Catalytic activity of metal-based nanoparticles for photocatalytic water oxidation and reduction

Abstract

Precious-metal catalysts, predominantly platinum (Pt), have been used to minimize the overpotentials for both the oxidation and reduction of water. This article focuses on the catalytic activity of non-Pt metal nanoparticles for the photocatalytic oxidation and reduction of water.
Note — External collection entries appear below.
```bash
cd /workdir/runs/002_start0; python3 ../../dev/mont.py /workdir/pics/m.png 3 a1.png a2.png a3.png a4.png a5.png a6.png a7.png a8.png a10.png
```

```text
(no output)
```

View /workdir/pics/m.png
Efficient photocatalytic hydrogen evolution was made possible by using ruthenium nanoparticles (RuNPs) instead of platinum nanoparticles (PtNPs) under basic conditions (pH 10) with 2-phenyl-4-(1-naphthyl)quinolinium ion (QuPh+–NA) as an organic photocatalyst and dihydronicotinamide adenine dinucleotide (NADH) as an electron source. Nickel nanoparticles (NiNPs) can also be used as a non-precious metal catalyst in the photocatalytic hydrogen evolution with QuPh+–NA and NADH maintaining 40% of the catalytic activity of PtNPs. On the other hand, some metal-based nanoparticles can also act as catalysts for photocatalytic water oxidation. Iridium hydroxide nanoparticles (Ir(OH)xNPs) formed during the thermal oxidation of water by (NH4)2[CeIV(NO3)6] as an oxidant and cobalt hydroxide nanoparticles (Co(OH)xNPs) were produced during the photocatalytic oxidation of water with Ru(bpy)32+ as a photocatalyst and persulphate as a sacrificial oxidant using Ir and Co complexes with organic ligands as precatalysts. The catalytic activity and stability of Ir(OH)xNPs and Co(OH)xNPs were improved significantly as compared with Ir and Co precatalysts.